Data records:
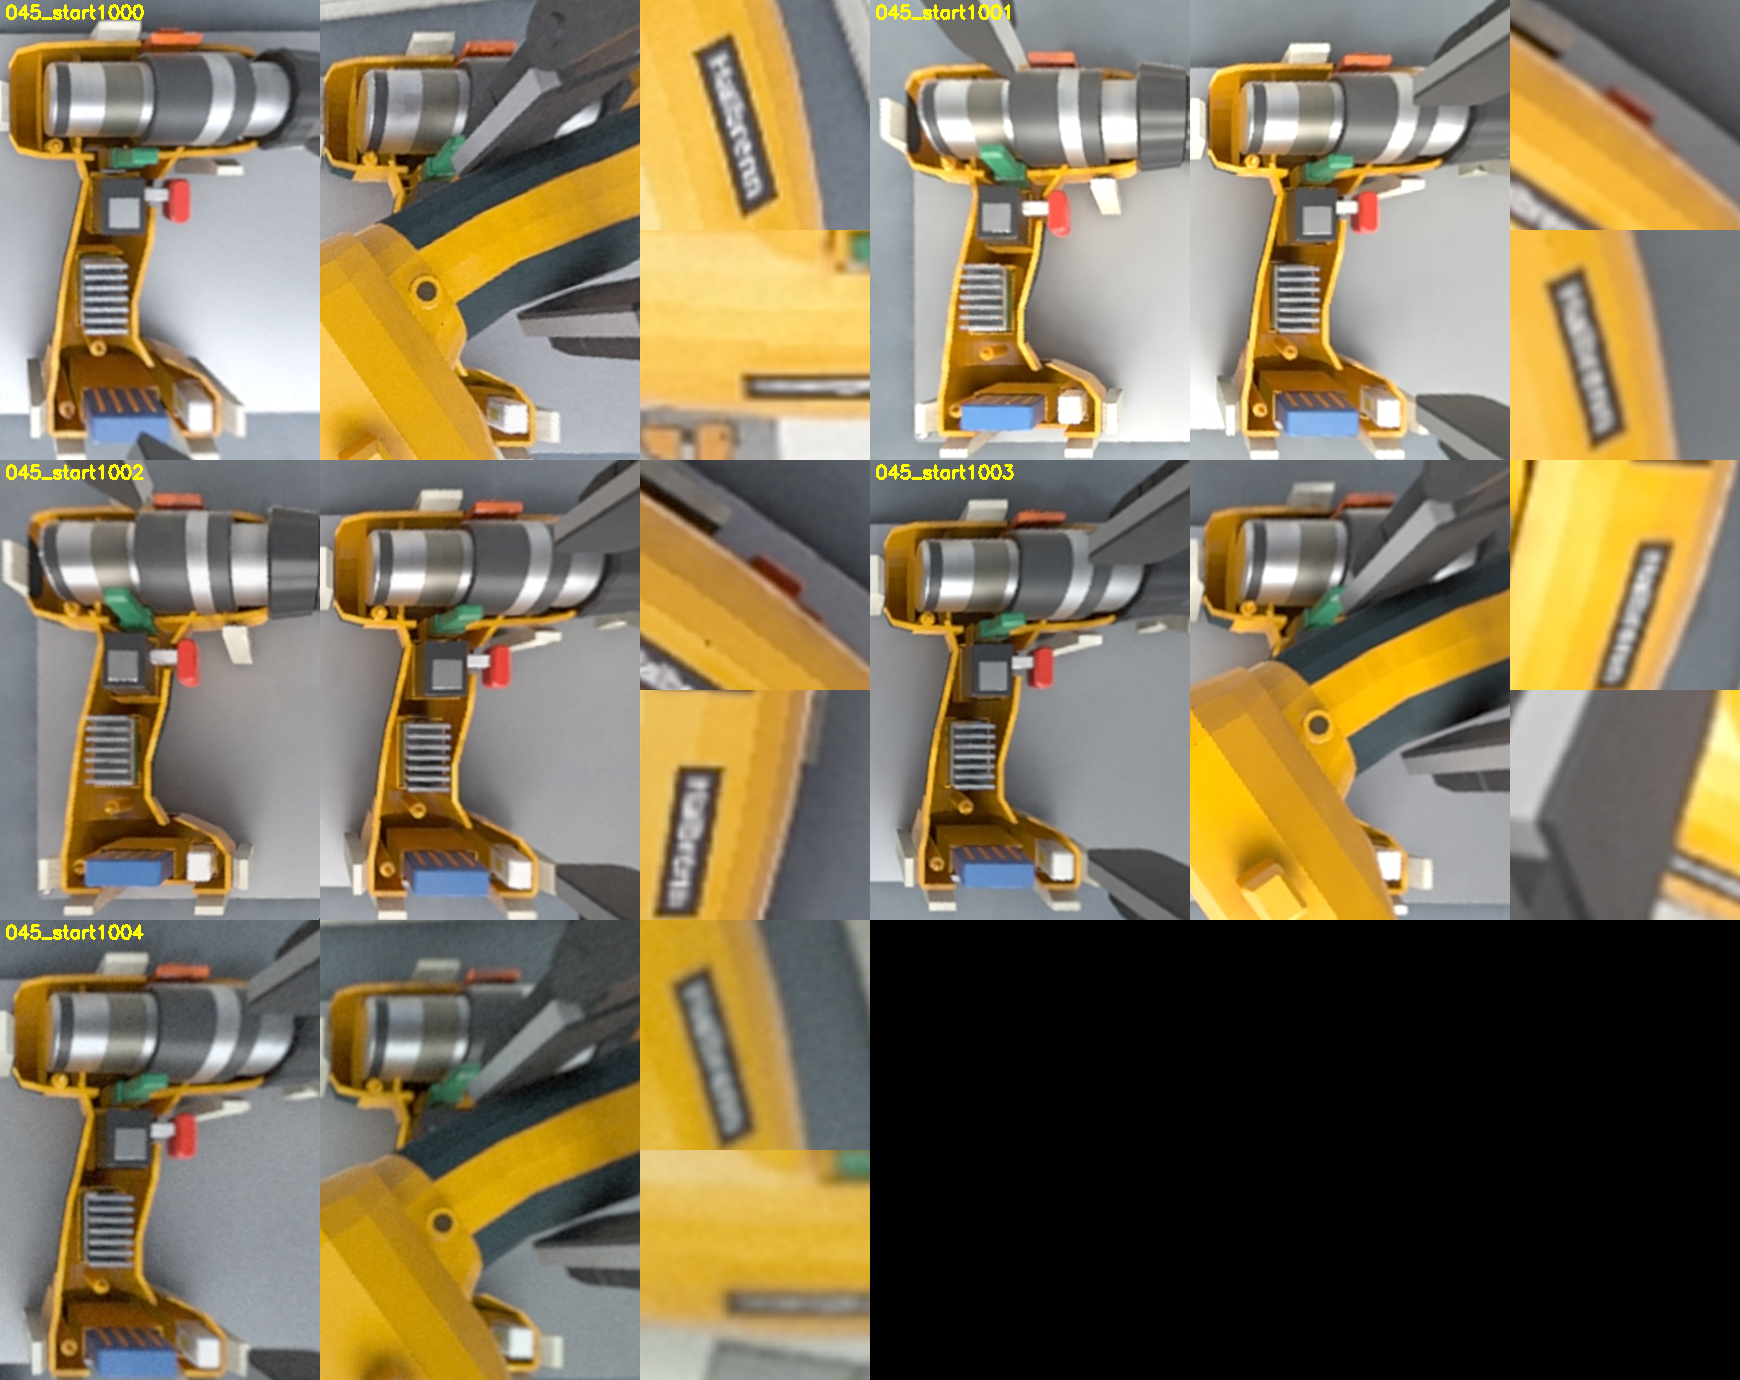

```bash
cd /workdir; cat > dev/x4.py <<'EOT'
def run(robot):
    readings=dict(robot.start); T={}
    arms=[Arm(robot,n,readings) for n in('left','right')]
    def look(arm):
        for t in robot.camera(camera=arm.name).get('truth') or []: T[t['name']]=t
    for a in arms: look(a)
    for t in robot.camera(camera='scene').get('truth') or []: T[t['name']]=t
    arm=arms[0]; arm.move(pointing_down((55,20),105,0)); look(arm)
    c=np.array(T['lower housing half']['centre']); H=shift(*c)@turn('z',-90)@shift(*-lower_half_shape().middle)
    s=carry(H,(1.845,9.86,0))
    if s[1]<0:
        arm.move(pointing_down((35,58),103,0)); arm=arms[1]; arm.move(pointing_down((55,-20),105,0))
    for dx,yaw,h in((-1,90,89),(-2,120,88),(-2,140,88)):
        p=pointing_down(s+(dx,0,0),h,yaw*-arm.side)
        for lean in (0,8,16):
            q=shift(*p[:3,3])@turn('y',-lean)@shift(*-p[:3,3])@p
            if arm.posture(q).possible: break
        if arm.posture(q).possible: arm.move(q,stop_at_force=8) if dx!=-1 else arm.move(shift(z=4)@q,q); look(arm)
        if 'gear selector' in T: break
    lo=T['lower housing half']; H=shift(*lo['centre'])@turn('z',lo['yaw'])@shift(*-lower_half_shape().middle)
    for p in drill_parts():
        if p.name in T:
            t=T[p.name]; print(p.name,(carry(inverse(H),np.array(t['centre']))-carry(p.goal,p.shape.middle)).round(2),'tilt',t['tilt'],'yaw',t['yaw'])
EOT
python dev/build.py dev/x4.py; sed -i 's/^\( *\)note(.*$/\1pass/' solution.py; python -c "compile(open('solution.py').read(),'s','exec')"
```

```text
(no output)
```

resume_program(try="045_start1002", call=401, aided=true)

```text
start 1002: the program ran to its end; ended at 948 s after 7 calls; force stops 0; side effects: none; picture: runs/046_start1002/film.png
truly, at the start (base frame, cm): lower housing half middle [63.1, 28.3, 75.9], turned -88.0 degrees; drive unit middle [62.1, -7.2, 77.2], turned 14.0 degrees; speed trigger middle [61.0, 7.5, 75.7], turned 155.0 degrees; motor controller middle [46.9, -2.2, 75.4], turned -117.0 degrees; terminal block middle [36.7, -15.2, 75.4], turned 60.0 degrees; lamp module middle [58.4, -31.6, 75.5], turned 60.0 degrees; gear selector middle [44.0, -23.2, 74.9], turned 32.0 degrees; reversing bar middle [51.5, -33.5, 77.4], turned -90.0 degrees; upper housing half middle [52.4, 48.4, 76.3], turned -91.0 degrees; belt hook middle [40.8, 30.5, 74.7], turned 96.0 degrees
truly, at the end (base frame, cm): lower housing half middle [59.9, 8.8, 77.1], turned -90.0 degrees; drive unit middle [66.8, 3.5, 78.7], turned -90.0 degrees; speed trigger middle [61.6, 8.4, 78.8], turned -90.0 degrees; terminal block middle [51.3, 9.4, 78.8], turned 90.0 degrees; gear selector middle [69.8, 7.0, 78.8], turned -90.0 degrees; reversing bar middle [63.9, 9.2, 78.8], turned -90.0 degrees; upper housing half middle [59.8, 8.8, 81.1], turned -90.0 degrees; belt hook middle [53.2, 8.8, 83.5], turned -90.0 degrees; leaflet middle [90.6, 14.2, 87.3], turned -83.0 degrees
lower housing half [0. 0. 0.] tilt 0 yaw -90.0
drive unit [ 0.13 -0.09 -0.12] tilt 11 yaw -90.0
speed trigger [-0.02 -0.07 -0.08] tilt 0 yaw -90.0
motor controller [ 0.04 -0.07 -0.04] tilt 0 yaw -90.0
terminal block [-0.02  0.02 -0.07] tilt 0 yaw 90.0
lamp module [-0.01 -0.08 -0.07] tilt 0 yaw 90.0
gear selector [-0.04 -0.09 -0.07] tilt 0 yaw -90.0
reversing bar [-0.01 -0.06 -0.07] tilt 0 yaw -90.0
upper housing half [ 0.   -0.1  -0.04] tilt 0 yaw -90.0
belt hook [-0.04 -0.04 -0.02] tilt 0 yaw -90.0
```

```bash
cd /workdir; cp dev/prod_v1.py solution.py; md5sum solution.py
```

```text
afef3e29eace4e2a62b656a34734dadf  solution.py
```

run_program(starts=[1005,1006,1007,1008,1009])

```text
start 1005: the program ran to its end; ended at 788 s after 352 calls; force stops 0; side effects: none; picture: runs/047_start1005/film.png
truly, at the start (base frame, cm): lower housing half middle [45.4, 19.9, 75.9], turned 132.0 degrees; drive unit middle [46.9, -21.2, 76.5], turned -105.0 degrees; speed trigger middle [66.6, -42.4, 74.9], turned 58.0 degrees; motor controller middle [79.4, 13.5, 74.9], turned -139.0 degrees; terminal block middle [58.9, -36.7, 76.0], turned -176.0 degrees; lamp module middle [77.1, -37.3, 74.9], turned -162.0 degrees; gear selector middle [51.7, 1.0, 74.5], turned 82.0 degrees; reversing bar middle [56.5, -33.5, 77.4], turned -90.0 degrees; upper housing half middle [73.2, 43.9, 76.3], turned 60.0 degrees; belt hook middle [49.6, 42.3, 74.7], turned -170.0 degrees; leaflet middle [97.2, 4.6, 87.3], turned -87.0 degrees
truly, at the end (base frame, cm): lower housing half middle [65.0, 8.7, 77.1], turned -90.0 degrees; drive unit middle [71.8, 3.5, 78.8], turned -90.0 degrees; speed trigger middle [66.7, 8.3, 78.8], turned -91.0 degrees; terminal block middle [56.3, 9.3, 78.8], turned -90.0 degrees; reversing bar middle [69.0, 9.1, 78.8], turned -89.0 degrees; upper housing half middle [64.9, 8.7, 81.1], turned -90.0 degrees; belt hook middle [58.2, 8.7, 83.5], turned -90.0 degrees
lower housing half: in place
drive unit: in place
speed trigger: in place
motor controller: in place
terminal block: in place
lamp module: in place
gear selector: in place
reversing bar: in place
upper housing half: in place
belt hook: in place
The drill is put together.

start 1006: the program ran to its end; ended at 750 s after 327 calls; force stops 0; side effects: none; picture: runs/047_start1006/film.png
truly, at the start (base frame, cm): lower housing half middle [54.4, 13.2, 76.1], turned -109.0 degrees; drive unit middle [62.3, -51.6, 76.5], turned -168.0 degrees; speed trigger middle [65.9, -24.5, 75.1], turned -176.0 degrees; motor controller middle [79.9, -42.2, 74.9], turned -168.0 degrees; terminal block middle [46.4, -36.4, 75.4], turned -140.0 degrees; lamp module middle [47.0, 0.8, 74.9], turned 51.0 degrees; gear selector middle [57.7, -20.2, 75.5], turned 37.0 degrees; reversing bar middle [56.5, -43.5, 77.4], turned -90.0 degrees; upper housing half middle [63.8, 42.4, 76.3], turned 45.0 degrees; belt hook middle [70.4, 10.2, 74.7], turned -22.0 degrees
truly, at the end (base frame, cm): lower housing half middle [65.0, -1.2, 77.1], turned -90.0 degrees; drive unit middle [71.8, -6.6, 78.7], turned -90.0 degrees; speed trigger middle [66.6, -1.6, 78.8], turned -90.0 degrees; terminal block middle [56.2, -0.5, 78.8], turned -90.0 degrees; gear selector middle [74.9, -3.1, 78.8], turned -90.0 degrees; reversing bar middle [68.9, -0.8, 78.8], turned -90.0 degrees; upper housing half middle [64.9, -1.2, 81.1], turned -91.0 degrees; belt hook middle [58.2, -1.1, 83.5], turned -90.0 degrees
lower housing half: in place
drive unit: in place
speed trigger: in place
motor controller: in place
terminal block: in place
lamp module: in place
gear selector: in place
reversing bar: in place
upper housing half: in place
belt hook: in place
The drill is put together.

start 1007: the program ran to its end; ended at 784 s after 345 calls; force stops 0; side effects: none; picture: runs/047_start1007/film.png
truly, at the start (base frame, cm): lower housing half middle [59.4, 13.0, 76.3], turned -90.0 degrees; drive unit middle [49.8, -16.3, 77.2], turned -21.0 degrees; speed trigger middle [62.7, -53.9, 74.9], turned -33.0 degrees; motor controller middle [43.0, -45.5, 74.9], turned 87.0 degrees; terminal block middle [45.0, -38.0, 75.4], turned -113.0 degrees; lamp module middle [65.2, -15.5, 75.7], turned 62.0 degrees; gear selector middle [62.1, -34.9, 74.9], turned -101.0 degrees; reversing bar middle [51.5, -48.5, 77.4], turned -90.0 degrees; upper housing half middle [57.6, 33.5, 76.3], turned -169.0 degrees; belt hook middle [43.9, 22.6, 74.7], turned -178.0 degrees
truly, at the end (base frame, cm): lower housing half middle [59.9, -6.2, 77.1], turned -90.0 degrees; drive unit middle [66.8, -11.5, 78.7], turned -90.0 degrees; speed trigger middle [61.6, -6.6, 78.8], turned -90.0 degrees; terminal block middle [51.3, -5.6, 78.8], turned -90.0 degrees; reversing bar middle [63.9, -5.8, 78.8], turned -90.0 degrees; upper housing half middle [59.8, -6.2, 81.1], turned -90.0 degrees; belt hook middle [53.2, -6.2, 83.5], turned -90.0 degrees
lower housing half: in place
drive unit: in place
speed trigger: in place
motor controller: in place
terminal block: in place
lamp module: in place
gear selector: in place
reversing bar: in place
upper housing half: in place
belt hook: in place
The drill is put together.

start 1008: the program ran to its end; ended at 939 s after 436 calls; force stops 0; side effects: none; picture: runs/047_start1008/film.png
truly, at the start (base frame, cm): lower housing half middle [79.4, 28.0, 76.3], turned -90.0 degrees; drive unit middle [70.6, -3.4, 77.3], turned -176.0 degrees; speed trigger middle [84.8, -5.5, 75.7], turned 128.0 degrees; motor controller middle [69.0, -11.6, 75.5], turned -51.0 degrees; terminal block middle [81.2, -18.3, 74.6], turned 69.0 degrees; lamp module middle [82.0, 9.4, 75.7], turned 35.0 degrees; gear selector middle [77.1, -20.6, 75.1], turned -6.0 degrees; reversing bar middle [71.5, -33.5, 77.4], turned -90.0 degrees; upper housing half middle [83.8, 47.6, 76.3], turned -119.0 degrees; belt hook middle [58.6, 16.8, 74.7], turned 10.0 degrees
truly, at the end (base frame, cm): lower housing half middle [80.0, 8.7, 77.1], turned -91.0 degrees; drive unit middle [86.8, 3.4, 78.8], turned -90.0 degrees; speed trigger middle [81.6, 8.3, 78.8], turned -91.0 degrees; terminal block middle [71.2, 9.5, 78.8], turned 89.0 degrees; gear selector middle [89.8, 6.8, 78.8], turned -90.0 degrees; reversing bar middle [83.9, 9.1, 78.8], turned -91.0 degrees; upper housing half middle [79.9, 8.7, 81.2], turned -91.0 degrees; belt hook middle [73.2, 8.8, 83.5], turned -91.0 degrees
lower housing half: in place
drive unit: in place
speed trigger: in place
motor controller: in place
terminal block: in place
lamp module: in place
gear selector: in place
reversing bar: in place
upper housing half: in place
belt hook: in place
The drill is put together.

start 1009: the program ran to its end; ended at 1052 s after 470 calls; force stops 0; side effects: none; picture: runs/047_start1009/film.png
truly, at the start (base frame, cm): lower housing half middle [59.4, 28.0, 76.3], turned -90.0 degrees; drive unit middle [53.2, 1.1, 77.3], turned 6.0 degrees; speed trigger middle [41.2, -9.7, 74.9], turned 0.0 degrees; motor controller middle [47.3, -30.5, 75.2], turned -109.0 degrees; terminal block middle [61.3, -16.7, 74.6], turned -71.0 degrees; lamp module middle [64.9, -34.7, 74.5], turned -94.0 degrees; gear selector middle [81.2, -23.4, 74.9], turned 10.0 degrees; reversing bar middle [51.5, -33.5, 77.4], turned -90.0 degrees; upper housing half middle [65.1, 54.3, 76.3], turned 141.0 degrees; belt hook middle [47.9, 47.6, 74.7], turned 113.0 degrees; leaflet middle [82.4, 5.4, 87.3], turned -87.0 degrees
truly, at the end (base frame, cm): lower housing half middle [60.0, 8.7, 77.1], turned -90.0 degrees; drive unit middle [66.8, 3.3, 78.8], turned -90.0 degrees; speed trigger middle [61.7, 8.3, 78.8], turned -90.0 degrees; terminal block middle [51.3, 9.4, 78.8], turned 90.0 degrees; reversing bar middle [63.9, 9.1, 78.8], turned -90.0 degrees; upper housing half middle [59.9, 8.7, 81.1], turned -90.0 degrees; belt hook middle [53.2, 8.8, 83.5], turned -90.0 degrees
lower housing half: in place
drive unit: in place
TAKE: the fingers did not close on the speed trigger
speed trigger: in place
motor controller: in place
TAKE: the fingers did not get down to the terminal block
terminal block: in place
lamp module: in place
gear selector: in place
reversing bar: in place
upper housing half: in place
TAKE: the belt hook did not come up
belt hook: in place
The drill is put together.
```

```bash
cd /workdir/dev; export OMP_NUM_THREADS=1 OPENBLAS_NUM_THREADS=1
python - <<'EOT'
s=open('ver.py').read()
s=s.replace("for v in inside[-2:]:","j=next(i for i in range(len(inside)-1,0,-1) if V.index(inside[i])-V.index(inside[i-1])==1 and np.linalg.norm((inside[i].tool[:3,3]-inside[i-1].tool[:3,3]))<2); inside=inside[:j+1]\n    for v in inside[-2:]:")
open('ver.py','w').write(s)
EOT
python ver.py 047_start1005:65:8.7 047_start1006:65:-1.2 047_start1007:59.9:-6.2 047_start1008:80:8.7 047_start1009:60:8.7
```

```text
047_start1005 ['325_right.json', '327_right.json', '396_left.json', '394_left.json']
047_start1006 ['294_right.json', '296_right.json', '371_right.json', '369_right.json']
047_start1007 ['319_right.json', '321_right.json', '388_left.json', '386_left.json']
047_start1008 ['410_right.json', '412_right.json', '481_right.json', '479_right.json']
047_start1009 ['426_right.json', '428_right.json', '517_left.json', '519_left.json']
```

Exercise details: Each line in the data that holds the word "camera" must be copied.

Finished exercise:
        for t in robot.camera(camera=arm.name).get('truth') or []: T[t['name']]=t
    for t in robot.camera(camera='scene').get('truth') or []: T[t['name']]=t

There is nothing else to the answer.